Even the 9 million teenage rock groups in every basement or garage in suburbia, hoping to become rock stars — that’s not a folk music. It’s them all imitating the big rock stars, trying to get their first CD out, trying to break into that big commercialized product culture.
Music is now packaged — we plug it into our ears and listen to it. I’m from an Italian family and old enough to remember: we used to sing sometimes at the table. It was no big deal. It would be a source of amusement or enjoyment today if you ask somebody to sing; they’d act all goofy and stupid, as if you’ve asked them to drop their trousers on Main Street or something.
But people should create their own authentic culture… We have people on the Internet, we organize demonstrations. Some publications occasionally give opposing views. Community radio stations sometimes do that, also. We’re fighting back.
SIDEBAR: Parenti On Our Not-So-Democratic Founding Fathers
(M.P.) In 1787 the ex-colonies’ elite – including slaveowners – met in secret sessions at Philadelphia to conspire how to control the emerging United States of America. Michael Parenti’s book Democracia para unos pocos includes revealing quotes from the Constitutional Convention’s anti-democratic delegates:
Most troublesome to the framers of the Constitution was the people’s insurgent spirit. In 1787, George Washington wrote: “There are combustibles in every State, to which a spark might set fire.” A constitution was needed “to contain the threat of the people rather than to embrace their participation and their competence,” lest “the anarchy of the propertyless would give way to despotism.”

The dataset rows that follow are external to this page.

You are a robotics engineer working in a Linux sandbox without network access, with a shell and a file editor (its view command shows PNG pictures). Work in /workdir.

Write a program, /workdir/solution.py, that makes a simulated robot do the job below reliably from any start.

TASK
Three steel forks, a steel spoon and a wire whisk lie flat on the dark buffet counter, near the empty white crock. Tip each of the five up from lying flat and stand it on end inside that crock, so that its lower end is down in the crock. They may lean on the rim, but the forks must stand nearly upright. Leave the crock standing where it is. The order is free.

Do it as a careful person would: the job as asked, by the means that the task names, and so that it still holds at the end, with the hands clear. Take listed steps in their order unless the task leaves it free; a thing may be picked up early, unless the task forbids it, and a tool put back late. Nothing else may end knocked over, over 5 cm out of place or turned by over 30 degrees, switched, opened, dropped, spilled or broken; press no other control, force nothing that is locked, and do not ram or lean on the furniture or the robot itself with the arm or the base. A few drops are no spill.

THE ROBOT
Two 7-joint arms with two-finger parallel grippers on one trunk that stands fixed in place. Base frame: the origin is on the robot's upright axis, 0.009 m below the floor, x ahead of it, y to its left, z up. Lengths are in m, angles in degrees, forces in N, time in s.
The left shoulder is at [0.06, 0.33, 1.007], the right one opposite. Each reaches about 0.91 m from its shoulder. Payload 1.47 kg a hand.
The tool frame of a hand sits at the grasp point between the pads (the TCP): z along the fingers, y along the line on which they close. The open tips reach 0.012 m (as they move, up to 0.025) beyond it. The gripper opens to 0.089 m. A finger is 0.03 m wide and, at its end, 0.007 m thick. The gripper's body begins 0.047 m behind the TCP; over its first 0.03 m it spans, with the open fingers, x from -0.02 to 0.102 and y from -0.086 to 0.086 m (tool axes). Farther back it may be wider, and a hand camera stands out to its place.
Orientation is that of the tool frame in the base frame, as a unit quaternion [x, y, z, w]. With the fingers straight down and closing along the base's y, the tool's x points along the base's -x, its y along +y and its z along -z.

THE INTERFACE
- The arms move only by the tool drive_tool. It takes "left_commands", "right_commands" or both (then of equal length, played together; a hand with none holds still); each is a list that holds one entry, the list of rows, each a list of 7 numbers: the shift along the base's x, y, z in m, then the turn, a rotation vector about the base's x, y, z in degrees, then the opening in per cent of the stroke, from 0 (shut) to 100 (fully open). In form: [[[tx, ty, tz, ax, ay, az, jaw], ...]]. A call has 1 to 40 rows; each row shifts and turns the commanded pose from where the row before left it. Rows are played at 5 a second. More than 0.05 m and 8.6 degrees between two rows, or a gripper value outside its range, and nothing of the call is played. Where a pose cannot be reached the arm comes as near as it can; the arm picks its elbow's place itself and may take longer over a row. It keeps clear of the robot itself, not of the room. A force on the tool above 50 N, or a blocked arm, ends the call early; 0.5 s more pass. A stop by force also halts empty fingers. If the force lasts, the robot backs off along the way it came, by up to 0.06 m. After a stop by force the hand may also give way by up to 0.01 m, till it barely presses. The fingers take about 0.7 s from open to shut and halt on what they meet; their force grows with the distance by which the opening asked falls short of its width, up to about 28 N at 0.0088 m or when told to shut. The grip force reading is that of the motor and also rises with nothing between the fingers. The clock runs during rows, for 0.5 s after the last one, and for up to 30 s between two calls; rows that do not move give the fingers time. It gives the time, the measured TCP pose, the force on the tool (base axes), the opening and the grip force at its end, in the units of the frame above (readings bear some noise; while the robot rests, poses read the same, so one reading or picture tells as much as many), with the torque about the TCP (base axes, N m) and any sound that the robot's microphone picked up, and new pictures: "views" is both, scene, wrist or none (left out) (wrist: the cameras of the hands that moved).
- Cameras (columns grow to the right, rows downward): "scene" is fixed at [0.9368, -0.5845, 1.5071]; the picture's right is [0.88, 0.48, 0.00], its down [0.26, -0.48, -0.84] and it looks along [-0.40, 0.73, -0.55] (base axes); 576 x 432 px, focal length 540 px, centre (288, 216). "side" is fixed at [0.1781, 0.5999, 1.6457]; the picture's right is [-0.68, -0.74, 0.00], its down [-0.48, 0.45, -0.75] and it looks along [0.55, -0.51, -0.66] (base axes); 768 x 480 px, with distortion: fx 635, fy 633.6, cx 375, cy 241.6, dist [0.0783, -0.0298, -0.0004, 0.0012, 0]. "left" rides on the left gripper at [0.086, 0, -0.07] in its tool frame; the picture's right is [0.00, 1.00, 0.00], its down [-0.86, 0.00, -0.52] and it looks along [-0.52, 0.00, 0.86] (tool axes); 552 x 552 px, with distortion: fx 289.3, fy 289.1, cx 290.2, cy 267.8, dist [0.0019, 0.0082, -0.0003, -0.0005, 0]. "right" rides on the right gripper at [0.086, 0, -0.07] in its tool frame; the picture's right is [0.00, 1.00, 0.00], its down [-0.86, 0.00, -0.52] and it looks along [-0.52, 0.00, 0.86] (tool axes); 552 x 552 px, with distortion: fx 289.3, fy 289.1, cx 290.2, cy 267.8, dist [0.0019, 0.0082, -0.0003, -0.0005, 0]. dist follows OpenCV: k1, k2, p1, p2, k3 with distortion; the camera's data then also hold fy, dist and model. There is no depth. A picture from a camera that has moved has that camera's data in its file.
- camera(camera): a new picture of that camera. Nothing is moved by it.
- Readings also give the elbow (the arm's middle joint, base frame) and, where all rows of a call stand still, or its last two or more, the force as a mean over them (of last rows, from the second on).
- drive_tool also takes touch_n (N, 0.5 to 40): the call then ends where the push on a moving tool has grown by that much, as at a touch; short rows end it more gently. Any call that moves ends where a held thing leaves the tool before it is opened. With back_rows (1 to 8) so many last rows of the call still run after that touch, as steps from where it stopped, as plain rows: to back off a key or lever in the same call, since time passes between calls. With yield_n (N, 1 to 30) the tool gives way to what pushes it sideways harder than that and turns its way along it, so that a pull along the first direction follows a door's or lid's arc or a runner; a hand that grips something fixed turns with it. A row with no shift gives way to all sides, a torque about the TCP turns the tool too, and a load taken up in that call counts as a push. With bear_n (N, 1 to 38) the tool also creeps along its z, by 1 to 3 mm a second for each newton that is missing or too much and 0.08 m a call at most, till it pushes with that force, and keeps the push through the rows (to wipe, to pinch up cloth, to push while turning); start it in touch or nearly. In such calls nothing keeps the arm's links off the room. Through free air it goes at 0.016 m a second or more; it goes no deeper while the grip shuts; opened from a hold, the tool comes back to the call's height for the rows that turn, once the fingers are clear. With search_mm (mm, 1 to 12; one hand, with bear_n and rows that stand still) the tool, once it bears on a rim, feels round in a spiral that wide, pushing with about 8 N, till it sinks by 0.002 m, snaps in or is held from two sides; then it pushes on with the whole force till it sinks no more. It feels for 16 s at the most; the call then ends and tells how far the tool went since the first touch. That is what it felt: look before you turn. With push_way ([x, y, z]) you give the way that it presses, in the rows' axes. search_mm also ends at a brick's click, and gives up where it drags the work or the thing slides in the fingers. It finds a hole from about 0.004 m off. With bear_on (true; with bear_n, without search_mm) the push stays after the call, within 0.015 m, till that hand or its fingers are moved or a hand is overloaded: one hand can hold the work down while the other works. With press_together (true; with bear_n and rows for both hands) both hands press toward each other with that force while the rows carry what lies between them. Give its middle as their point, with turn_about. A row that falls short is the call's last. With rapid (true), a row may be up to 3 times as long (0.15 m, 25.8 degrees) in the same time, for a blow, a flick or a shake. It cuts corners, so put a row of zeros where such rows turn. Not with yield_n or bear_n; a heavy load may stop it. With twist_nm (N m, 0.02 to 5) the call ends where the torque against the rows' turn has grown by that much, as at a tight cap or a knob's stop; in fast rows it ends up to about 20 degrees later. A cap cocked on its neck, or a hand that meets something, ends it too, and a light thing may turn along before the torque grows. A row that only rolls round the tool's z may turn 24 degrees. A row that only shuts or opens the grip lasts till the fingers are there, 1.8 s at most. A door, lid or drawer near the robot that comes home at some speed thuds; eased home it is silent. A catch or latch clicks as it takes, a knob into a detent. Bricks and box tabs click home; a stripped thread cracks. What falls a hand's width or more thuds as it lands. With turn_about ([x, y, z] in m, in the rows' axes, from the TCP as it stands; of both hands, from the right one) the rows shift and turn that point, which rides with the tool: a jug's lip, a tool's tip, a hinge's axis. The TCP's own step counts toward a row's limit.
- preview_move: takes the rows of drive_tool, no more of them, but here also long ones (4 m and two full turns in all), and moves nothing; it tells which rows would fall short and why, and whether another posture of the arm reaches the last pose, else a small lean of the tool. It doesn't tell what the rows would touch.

Shays’ Rebellion – a 1786-1787 anti-tax armed uprising of Massachusetts farmers – hovered over delegates at the Constitutional Convention determined that high-born persons should control the nation and check the “leveling impulses” of “the majority faction.” In Federalist No. 10 James Madison wrote, “To secure the public good and private rights against the danger of such a faction, and at the same time preserve the spirit and form of popular government is then the great object to which our inquiries are directed.”
Madison added: “the most common and durable source of faction has been the various and unequal distribution of property. Those who hold and those who are without property have ever formed distinct interests in society” and “the first object of government” is “the protection of different and unequal faculties of acquiring property.”
According to Madison’s future vice president, Elbridge Gerry, democracy was “the worst of all political evils.”
America’s first attorney general, Edmund Randolph, believed America’s problems were caused by “the turbulence and follies of democracy.”
Declaration of Independence signer Roger Sherman agreed: “The people should have as little to do as may be about the Government.”
Alexander Hamilton recommended strong centralized state power to “check the imprudence of democracy… All communities divide themselves into the few and the many. The first are the rich and the wellborn, the other the mass of the people… The people are turbulent and changing; they seldom judge or determine right.”
George Washington urged Convention delegates not to produce a document merely to “please the people.”